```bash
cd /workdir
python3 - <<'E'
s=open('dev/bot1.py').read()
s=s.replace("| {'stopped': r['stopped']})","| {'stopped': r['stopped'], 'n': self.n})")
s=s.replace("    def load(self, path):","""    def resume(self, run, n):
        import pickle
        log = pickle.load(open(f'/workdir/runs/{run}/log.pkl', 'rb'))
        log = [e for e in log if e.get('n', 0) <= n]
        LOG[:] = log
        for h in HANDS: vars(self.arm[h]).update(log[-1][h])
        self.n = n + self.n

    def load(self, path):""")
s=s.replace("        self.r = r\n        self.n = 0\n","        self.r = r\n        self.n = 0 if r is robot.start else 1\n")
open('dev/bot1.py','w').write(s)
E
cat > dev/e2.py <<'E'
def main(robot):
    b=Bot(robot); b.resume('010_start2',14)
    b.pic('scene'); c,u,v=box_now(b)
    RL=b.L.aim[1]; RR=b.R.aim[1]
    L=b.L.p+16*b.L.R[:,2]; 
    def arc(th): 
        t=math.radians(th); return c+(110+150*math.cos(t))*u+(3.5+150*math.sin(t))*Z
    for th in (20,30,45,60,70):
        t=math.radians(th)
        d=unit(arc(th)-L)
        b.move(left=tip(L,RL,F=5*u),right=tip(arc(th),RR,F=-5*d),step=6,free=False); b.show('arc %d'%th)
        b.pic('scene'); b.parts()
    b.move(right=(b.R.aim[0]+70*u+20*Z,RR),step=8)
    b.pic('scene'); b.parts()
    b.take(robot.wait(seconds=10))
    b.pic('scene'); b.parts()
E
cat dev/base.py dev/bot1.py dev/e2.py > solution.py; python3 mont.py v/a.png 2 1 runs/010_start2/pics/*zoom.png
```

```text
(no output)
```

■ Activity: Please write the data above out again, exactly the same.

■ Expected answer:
```bash
cd /workdir
python3 - <<'E'
s=open('dev/bot1.py').read()
s=s.replace("| {'stopped': r['stopped']})","| {'stopped': r['stopped'], 'n': self.n})")
s=s.replace("    def load(self, path):","""    def resume(self, run, n):
        import pickle
        log = pickle.load(open(f'/workdir/runs/{run}/log.pkl', 'rb'))
        log = [e for e in log if e.get('n', 0) <= n]
        LOG[:] = log
        for h in HANDS: vars(self.arm[h]).update(log[-1][h])
        self.n = n + self.n

    def load(self, path):""")
s=s.replace("        self.r = r\n        self.n = 0\n","        self.r = r\n        self.n = 0 if r is robot.start else 1\n")
open('dev/bot1.py','w').write(s)
E
cat > dev/e2.py <<'E'
def main(robot):
    b=Bot(robot); b.resume('010_start2',14)
    b.pic('scene'); c,u,v=box_now(b)
    RL=b.L.aim[1]; RR=b.R.aim[1]
    L=b.L.p+16*b.L.R[:,2]; 
    def arc(th): 
        t=math.radians(th); return c+(110+150*math.cos(t))*u+(3.5+150*math.sin(t))*Z
    for th in (20,30,45,60,70):
        t=math.radians(th)
        d=unit(arc(th)-L)
        b.move(left=tip(L,RL,F=5*u),right=tip(arc(th),RR,F=-5*d),step=6,free=False); b.show('arc %d'%th)
        b.pic('scene'); b.parts()
    b.move(right=(b.R.aim[0]+70*u+20*Z,RR),step=8)
    b.pic('scene'); b.parts()
    b.take(robot.wait(seconds=10))
    b.pic('scene'); b.parts()
E
cat dev/base.py dev/bot1.py dev/e2.py > solution.py; python3 mont.py v/a.png 2 1 runs/010_start2/pics/*zoom.png
```

```text
(no output)
```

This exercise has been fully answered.